Подошла официантка тоненькие ножки в черных колготках.

-- Закажешь? -- не заглядывая в перечень кушаний, интересуется Андрей.

--Нет спасибо Андрюш.  Сыт уже,--подчеркнуто похлопываю я себя по животу ладонью, демонстрируя пищевое насыщение.

Левинзон просит овощной салат и стакан морковного сока. Официантка записывает в  малюсенький блокнот блюда, переспрашивает для подтверждения заказа, получив положительный ответ, удаляется мелкими шажочками  в сторону «Staff».

--Рассказывай Антош! Как ты?--Левинзон утыкается в меня внимательным взглядом.

--Спасибо Андрюх, что не отвернулся,--хлопаю дружески Левинзона по плечу.--За заботу о матери спасибо. Спасибо тебе друг,--замолкаю. Нет слов, чтобы выразить благодарность Левинзону. Он поступал как настоящий друг в отношении меня.

-- Брось ты. Спасибо! Брякнешь тоже,--удивленно.-- Ты мой друг! Ты  иначе  сделал бы?

--Нет,--без раздумий отрезаю,  закуриваю сигарету.--Но, из кучи друзей ты единственный кто не  кинул меня. Остальные разбежались  тараканами по щелям.

--Видимо у них были   причины поступить так. Не держи зла,--благодушно оправдывает  он моих «друзей».

--Я не испытываю злобу ни к бывшим  партнерам, ни к друзьям,-- выпускаю струю сигаретного дыма вверх. Поток невидимого воздуха, перемешанный с облаком сизого табачного дыма, бьет о белый потолочный светильник, медленной бесформенной массой расползается краями потолка.

--Не мудрено,--призадумывается Левинзон,-- тюрьма изменяет людей. Сколько я видывал человеческих трагедий за адвокатскую практику,--прискорбно делится он.

--Согласен,--упавшим голосом подтверждаю,-- тюрьма меняет человека.  Причем радикально. Тем, кем ты был  до зоны,    ты уже не будешь,--тушу сигарету о пепельницу.

--За «колючкой» разрушаются жизненные принципы или  появляются у сидельца,--развиваю выбранную тему.--  На зоне ты можешь стать полным дерьмом в человеческом плане или укрепиться духом.

--Отбывая первый срок,--чуть нервничаю. Опять непростые воспоминания, связанные с тюрьмой встают перед глазами.--Осужденные кто съезжает с катушек, а кто  проявляют моральную устойчивость.

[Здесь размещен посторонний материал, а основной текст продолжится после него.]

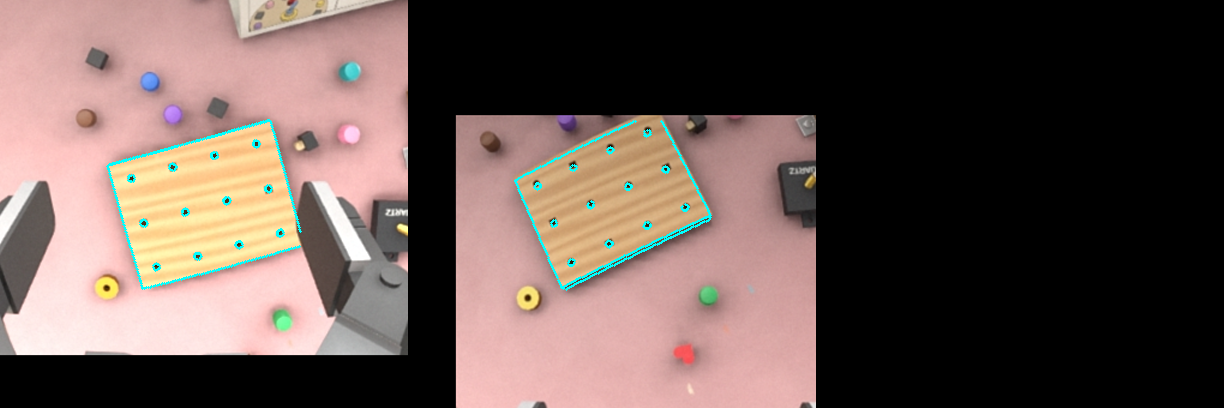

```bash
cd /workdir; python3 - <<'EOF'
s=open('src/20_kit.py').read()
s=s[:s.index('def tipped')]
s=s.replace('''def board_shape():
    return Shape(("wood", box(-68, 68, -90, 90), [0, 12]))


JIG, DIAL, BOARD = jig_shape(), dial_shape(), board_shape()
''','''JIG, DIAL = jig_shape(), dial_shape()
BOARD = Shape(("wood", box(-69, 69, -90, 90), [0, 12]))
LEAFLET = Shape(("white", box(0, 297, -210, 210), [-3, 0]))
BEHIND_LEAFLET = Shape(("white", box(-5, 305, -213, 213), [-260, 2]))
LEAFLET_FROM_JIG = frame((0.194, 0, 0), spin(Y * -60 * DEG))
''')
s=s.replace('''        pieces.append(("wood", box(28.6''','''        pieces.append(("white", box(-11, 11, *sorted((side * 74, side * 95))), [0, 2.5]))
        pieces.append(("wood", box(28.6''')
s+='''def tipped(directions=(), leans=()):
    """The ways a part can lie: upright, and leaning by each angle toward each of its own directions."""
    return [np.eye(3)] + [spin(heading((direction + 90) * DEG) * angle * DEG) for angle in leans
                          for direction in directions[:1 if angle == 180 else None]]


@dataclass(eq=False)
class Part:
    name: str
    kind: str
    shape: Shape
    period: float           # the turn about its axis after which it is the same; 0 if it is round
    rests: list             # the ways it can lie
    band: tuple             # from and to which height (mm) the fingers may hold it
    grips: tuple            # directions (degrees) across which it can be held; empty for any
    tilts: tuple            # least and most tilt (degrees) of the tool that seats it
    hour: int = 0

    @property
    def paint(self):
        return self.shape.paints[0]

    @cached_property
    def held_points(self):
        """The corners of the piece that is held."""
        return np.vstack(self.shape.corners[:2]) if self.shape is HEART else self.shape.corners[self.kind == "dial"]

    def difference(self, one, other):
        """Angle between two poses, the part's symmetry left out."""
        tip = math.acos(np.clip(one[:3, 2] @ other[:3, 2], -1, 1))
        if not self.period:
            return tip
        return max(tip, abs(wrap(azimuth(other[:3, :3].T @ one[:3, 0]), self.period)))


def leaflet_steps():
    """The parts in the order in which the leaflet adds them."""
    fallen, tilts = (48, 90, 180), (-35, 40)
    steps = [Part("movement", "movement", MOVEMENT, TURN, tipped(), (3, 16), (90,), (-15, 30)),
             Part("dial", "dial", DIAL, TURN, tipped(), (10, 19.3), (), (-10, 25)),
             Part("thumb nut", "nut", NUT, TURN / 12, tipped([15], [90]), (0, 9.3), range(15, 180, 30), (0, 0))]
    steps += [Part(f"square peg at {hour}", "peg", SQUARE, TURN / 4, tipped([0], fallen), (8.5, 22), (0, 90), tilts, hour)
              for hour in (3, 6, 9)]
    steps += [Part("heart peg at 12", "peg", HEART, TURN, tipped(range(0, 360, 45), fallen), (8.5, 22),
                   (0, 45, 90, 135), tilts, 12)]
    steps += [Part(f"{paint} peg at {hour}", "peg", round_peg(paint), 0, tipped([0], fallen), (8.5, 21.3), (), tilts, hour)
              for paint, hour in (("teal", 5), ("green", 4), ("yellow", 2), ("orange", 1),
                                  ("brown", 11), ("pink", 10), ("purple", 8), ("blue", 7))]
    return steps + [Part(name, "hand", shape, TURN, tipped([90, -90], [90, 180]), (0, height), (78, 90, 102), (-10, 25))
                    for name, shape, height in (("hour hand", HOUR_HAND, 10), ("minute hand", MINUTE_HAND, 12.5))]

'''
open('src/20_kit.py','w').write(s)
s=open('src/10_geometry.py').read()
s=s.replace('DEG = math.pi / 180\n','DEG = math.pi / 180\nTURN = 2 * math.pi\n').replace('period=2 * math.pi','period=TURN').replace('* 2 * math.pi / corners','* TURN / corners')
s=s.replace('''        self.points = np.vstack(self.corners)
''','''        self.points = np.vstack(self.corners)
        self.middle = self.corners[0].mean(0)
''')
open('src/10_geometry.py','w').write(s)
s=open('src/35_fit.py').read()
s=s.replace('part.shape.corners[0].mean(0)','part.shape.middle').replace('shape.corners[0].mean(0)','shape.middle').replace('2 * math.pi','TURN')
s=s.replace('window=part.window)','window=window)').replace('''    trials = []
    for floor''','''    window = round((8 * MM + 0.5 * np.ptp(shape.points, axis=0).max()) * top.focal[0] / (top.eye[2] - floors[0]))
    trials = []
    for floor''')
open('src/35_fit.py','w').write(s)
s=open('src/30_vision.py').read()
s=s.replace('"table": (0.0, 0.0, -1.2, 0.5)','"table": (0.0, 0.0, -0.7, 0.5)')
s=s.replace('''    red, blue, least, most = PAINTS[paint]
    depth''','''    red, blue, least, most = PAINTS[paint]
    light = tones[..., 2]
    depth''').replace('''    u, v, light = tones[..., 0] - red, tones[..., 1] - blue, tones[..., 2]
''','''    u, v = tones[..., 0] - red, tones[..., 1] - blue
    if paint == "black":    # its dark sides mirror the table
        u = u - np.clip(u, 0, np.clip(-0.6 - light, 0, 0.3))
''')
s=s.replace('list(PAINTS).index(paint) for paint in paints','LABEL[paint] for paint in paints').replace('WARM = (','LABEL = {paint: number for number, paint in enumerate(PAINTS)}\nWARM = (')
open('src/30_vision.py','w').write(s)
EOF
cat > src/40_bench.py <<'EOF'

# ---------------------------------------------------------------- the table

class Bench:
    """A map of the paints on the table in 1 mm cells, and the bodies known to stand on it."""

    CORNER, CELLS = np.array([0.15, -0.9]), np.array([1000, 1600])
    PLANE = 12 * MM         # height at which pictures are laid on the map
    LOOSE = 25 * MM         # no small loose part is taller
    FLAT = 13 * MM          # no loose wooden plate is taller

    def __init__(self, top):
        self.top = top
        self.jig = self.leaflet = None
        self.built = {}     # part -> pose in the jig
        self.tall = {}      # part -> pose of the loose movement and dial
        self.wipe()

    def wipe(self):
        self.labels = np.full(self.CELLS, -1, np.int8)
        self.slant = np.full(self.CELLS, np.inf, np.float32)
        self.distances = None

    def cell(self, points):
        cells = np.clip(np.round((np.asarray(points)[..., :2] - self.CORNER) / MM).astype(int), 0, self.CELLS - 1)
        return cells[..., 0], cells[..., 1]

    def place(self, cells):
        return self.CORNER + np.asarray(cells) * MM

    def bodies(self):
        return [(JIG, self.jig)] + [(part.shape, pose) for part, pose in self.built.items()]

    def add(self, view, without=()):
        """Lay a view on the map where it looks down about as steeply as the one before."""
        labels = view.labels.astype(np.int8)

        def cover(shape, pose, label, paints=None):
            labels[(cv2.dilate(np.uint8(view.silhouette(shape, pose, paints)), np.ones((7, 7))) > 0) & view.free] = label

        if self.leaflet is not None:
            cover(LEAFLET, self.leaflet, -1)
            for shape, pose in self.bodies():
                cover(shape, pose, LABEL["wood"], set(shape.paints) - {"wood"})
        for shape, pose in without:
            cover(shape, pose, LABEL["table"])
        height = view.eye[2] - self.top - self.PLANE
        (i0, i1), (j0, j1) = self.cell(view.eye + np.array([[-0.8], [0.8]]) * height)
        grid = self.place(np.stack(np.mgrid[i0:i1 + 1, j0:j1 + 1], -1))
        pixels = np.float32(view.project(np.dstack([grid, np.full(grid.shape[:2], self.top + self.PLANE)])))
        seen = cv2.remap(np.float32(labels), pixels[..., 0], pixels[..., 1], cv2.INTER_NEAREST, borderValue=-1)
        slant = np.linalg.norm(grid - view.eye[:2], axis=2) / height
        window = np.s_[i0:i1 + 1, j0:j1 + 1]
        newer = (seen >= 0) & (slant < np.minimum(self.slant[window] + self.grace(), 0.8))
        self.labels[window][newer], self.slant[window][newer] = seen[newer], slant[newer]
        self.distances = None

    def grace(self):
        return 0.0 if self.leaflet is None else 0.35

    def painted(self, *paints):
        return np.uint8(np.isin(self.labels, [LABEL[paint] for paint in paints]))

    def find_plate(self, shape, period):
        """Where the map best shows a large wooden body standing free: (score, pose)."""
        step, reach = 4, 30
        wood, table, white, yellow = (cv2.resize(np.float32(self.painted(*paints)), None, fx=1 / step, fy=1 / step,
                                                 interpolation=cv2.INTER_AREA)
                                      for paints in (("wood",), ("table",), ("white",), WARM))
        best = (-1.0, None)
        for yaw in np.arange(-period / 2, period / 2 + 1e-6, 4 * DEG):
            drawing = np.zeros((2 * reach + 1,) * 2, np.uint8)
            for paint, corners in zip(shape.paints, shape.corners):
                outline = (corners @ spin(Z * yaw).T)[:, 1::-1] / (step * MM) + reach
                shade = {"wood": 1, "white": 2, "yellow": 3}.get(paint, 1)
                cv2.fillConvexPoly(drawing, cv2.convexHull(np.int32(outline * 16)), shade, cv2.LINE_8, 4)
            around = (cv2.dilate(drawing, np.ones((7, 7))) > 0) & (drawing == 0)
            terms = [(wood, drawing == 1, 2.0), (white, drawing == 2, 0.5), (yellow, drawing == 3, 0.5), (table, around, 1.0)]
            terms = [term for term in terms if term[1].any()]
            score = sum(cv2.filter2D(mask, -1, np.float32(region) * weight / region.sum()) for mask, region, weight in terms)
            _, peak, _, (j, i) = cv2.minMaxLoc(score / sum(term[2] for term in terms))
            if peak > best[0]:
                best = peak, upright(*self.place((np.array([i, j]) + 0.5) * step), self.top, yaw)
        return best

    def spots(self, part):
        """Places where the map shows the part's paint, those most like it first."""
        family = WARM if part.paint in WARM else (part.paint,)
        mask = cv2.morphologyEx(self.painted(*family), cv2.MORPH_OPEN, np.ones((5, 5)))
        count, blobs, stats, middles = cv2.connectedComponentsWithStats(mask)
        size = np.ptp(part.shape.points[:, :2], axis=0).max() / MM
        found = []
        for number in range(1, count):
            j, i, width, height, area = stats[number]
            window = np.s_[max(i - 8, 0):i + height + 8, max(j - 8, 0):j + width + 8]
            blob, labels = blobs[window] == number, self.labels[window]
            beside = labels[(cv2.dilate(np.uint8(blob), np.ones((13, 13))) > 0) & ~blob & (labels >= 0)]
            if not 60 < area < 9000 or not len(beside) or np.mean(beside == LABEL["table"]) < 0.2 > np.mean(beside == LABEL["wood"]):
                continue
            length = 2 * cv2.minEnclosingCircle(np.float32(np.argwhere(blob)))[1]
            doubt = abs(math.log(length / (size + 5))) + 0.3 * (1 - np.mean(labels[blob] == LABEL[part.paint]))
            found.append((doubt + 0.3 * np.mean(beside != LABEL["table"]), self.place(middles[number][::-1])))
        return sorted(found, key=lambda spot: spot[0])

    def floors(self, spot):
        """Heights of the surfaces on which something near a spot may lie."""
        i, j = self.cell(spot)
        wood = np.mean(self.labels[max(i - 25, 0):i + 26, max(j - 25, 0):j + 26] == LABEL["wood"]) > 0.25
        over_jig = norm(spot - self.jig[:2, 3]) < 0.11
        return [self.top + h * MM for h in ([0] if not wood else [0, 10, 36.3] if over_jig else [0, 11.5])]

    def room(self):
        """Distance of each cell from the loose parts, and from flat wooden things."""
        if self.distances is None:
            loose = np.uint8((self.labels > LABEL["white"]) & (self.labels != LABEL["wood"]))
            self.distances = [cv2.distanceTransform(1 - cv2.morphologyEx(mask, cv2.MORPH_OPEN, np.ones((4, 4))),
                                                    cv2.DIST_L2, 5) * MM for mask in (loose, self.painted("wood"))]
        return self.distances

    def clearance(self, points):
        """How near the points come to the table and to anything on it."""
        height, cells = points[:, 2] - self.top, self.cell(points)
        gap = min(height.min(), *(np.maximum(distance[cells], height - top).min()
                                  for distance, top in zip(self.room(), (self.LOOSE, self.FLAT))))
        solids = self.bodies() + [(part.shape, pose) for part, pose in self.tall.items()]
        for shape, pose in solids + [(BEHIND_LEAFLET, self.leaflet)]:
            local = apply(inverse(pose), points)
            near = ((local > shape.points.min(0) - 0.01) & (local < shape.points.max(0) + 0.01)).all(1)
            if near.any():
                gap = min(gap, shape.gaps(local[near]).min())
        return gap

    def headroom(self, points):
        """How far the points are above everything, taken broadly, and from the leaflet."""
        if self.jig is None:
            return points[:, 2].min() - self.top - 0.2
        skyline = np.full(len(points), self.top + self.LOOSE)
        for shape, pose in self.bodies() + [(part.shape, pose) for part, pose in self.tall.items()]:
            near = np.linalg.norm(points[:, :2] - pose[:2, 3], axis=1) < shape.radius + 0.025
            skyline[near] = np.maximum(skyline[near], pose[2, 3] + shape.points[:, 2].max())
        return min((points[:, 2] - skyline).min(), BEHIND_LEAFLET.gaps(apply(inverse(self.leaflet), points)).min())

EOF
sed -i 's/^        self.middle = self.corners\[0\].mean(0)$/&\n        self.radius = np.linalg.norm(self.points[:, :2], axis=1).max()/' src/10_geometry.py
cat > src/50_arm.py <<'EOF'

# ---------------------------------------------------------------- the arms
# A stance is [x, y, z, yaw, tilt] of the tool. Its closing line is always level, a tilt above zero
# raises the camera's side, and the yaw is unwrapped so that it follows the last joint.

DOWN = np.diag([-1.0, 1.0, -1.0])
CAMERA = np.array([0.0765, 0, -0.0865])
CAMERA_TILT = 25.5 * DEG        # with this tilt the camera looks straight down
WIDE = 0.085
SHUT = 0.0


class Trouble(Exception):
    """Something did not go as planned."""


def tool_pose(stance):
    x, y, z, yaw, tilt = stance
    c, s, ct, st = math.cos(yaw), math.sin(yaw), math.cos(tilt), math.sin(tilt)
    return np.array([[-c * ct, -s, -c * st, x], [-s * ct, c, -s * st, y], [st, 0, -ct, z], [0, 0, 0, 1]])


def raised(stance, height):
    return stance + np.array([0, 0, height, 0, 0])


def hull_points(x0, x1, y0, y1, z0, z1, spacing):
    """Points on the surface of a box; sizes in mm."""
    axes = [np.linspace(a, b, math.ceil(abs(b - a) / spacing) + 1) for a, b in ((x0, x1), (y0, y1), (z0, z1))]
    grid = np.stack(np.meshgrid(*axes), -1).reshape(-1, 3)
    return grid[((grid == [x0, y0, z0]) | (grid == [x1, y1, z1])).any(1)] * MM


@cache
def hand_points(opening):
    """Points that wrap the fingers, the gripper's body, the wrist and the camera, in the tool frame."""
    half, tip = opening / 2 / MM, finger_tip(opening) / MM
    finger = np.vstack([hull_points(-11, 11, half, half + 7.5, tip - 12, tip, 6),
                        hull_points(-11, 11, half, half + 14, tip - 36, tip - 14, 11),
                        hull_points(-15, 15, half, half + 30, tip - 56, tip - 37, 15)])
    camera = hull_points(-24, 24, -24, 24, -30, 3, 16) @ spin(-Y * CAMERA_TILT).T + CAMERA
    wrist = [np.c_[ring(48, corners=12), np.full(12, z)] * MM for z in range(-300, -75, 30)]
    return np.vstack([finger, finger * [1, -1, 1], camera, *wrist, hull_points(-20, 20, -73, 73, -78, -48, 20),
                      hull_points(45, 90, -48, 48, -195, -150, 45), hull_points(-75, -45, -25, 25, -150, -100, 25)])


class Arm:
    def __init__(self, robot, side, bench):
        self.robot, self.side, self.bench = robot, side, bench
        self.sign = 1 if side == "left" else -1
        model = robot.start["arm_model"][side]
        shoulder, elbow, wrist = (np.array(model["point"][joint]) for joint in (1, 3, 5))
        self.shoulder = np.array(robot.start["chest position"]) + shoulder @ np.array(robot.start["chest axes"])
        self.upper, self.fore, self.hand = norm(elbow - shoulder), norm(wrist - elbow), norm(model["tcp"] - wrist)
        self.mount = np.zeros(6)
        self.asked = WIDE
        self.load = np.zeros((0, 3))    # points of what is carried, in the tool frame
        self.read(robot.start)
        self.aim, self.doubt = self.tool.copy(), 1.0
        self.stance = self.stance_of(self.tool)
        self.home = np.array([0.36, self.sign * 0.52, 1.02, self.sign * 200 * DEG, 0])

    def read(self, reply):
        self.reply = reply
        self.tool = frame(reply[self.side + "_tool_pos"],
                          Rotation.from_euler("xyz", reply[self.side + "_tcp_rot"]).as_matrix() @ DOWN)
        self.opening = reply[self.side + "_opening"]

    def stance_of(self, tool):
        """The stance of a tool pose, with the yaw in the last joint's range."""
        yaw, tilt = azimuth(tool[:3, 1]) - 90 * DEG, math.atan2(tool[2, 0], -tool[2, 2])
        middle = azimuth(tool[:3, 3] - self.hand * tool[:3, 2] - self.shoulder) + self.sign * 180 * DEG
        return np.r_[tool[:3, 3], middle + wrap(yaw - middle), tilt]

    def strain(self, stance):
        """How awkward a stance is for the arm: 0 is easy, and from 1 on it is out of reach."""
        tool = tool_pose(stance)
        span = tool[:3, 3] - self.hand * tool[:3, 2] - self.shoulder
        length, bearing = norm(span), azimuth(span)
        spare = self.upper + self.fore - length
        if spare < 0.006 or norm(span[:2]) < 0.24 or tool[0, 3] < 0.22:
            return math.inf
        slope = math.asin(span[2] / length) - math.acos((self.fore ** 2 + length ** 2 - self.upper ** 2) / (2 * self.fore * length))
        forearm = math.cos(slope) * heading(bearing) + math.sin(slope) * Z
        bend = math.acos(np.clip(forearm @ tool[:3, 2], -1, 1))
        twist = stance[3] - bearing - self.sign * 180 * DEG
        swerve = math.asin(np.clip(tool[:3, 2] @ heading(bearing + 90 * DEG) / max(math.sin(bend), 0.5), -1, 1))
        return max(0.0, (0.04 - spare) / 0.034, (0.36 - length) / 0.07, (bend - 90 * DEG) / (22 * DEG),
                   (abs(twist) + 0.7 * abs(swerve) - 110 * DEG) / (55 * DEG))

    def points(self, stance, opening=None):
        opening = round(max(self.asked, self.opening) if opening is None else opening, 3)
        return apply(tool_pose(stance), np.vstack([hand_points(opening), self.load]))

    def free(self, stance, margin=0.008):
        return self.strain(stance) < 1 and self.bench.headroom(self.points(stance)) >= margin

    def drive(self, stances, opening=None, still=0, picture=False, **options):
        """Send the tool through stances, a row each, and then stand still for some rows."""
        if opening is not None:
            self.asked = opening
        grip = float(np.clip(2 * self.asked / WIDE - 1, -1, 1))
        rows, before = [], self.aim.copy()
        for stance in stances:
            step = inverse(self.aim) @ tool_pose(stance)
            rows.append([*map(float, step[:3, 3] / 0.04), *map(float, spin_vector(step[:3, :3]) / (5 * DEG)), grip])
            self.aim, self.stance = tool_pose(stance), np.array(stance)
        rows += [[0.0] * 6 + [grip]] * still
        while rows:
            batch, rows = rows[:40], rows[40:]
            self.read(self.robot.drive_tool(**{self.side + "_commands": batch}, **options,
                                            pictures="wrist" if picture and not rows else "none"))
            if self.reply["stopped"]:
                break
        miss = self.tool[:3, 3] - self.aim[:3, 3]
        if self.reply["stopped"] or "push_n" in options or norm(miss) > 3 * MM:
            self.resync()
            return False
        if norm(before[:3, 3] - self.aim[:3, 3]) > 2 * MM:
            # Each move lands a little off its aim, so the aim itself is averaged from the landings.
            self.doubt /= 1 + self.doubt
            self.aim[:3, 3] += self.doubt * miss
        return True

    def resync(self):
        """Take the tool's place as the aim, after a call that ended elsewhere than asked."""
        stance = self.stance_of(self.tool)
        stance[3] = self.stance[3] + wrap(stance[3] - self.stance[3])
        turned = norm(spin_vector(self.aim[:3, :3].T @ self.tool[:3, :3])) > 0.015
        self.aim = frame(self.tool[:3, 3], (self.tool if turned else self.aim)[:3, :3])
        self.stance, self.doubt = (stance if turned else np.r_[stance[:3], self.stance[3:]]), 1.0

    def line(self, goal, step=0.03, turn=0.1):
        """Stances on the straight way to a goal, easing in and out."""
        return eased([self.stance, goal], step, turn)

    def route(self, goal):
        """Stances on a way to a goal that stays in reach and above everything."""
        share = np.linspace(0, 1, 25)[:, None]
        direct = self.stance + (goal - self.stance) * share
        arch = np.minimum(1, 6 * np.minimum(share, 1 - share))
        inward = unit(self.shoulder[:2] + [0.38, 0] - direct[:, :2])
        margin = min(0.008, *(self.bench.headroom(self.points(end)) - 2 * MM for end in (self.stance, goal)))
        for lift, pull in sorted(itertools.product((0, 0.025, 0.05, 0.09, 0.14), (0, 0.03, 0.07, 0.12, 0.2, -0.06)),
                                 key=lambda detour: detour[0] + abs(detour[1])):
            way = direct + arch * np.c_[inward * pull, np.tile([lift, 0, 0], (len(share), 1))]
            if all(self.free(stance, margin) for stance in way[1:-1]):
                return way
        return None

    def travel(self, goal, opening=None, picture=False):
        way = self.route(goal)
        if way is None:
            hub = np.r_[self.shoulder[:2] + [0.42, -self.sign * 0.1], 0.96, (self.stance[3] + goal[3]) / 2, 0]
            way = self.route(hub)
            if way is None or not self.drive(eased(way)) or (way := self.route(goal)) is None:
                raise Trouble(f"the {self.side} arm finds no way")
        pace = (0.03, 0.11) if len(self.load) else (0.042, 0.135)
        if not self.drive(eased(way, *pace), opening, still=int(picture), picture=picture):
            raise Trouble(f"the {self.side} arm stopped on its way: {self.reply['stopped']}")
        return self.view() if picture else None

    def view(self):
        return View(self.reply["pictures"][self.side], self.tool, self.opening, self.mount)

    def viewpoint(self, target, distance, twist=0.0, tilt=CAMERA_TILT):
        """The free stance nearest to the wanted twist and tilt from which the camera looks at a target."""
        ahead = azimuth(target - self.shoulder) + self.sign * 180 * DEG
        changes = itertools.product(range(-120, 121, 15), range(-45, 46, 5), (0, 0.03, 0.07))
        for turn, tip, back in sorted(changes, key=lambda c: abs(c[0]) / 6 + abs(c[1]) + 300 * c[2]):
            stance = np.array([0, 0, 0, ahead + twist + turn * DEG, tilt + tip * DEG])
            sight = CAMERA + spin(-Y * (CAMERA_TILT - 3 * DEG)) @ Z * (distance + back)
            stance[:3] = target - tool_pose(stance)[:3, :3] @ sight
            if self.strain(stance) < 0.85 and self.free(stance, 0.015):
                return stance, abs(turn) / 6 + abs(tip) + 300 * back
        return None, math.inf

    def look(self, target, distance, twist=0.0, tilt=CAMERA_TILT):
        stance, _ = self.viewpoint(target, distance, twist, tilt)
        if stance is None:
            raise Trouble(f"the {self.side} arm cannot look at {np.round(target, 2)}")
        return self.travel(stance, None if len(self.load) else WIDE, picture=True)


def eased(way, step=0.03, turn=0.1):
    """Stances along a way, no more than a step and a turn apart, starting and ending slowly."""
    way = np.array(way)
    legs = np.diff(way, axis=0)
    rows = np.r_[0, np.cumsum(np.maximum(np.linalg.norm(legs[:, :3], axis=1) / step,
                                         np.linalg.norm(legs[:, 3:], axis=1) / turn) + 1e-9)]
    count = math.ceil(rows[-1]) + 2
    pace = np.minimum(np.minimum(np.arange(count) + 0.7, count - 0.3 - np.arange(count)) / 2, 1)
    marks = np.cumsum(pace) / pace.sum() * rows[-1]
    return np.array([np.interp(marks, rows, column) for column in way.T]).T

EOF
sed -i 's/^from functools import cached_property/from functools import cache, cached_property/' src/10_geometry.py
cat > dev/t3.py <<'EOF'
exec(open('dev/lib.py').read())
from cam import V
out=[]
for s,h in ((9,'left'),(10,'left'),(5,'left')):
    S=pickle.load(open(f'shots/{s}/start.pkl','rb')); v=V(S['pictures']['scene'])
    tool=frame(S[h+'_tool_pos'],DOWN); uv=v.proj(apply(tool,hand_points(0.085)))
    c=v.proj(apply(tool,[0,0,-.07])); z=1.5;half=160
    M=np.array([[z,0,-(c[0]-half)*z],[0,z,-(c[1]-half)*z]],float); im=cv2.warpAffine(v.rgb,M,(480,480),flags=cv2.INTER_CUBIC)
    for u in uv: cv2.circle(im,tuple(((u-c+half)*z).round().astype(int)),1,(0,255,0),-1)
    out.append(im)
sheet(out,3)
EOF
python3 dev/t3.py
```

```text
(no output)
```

--Неоднократно лицезрел картину. Как гора мышц с гонором падало говном ниц. Воля слабая оказывалась под напором зоновских обстоятельств,--выражаюсь предельно ясно, чтобы донести мысль до Андрея.--Наоборот хлюпик мизинцем пальца зашибить. Стойким оловянным солдатом переносил тягости, выпавшие на его долю. Не  вставал на колени ни перед кем и не перед чем в минуты дикой душевной боли, давления на психику начальства тюрьмы или мелких хулиганов сидельцев.

Официантка приносит кушанья. Заботливо расставляет перед Левинзоном.

--Если что-то захотите дополнительно заказать, зовите. Приятного аппетита, -- желает милой улыбкой девушка. Покидает нас.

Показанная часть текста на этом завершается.